Mori Hirohito, Ayaki Maki, Kobara Hideki, Fujihara Shintaro, Nishiyama Noriko, Matsunaga Tae, Yachida Tatsuo, Masaki Tsutomu
Hirohito Mori, Maki Ayaki, Hideki Kobara, Shintaro Fujihara, Noriko Nishiyama, Tae Matsunaga, Tatsuo Yachida, Tsutomu Masaki, Departments of Gastroenterology and Neurology, Faculty of Medicine, Kagawa University, Kagawa 761-0793, Japan.
World J Gastroenterol. 2015 May 7;21(17):5281-6. doi: 10.3748/wjg.v21.i17.5281.
To compare closure methods, closure times and medical costs between two groups of patients who had post-endoscopic resection (ER) artificial ulcer floor closures.
Nineteen patients with duodenal adenoma, early duodenal cancer, and subepithelial tumors that received ER between September 2009 and September 2014 at Kagawa University Hospital and Ehime Rosai Hospital, an affiliated hospital of Kagawa University, were included in the study.
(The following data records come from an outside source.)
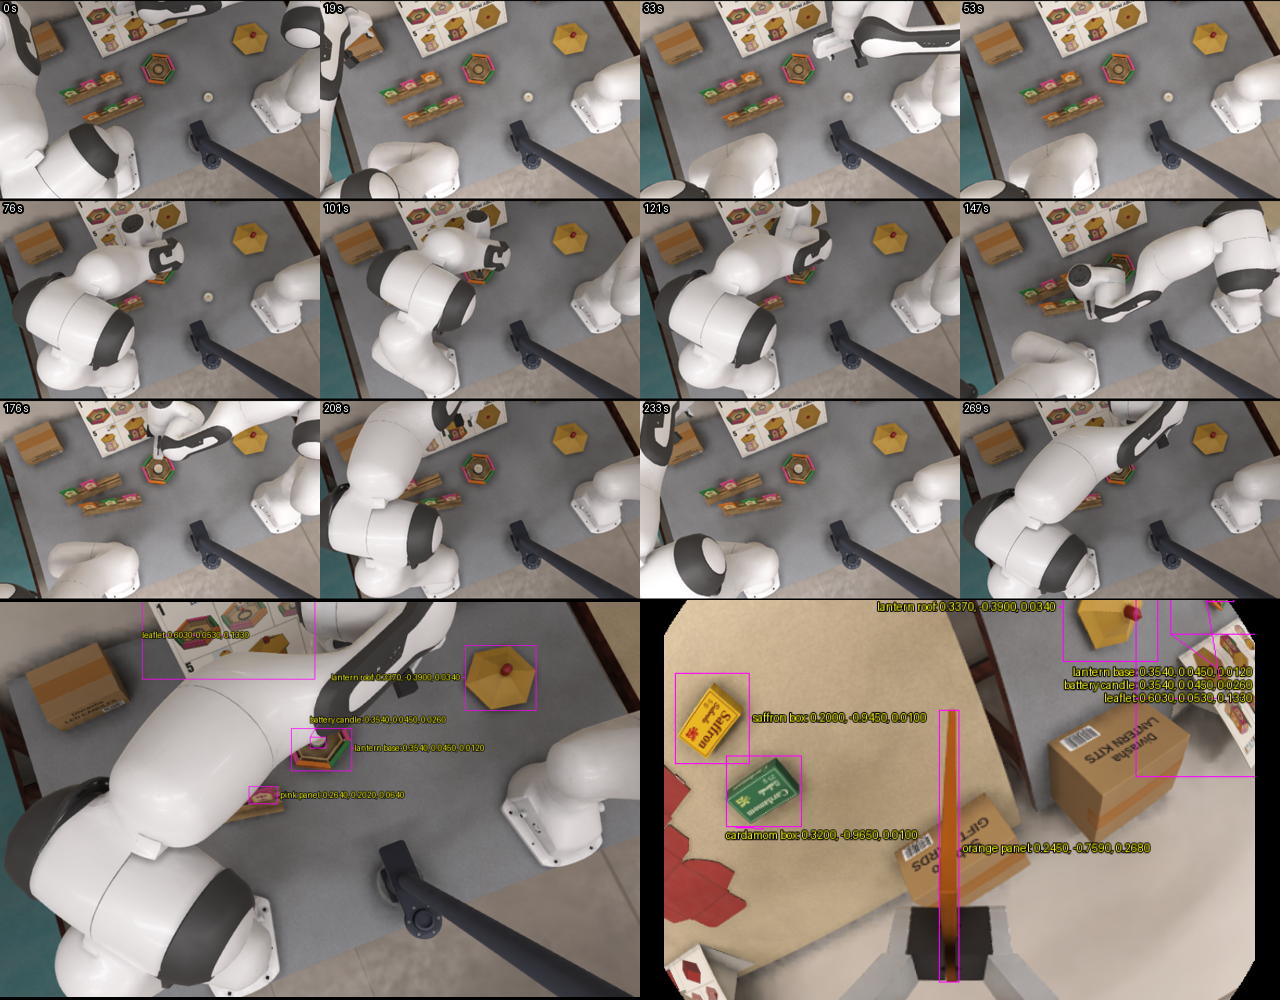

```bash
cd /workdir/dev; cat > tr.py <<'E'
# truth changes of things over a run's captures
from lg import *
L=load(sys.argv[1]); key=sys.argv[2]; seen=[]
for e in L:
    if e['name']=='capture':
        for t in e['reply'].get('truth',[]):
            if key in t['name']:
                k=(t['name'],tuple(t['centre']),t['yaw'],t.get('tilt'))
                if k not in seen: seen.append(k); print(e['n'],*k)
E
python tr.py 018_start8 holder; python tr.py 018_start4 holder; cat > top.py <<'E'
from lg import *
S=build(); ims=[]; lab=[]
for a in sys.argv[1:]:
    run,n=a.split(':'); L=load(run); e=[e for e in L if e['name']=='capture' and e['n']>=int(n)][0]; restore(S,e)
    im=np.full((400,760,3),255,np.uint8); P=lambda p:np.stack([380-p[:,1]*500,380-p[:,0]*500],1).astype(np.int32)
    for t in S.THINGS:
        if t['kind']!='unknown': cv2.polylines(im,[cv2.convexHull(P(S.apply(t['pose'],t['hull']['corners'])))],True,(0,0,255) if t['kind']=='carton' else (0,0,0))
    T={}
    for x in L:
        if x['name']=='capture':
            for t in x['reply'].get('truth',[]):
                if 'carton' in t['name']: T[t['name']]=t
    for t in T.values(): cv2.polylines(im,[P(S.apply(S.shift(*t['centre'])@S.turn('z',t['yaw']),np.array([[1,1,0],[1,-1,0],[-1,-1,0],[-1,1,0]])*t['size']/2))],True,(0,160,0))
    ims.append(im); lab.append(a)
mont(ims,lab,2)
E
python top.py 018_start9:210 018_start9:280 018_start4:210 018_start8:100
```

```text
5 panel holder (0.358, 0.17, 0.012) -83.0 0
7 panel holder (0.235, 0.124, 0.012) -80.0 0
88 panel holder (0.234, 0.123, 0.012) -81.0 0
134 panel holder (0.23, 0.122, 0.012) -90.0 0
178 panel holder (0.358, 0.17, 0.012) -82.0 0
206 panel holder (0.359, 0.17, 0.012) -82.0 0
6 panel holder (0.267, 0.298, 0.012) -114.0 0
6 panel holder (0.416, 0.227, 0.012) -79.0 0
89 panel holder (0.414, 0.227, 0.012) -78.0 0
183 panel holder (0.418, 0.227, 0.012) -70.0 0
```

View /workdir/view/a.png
We retrospectively compared two groups of patients who received post-ER artificial ulcer floor closure: the conventional clip group vs the over-the-scope clip (OTSC) group. Delayed bleeding, procedure time of closure, delayed perforation, total number of conventional clips and OTSCs and medical costs were analyzed.
Although we observed delayed bleeding in three patients in the conventional clip group, we observed no delayed bleeding in the OTSC group (P = 0.049). We did not observe perforation in either group. The mean procedure times for ulcer closure were 33.26 ± 12.57 min and 9.71 ± 2.92 min, respectively (P = 0.0001). The resection diameters were 18.8 ± 1.30 mm and 22.9 ± 1.21 mm for the conventional clip group and the OTSC group, respectively, with significant difference (P = 0.039). As for medical costs, the costs of all conventional clips were USD $1257 and the costs of OTSCs were $7850 (P = 0.005). If the post-ER ulcer is under 20 mm in diameter, a conventional clip closure may be more suitable with regard to the prevention of delayed perforation and to medical costs.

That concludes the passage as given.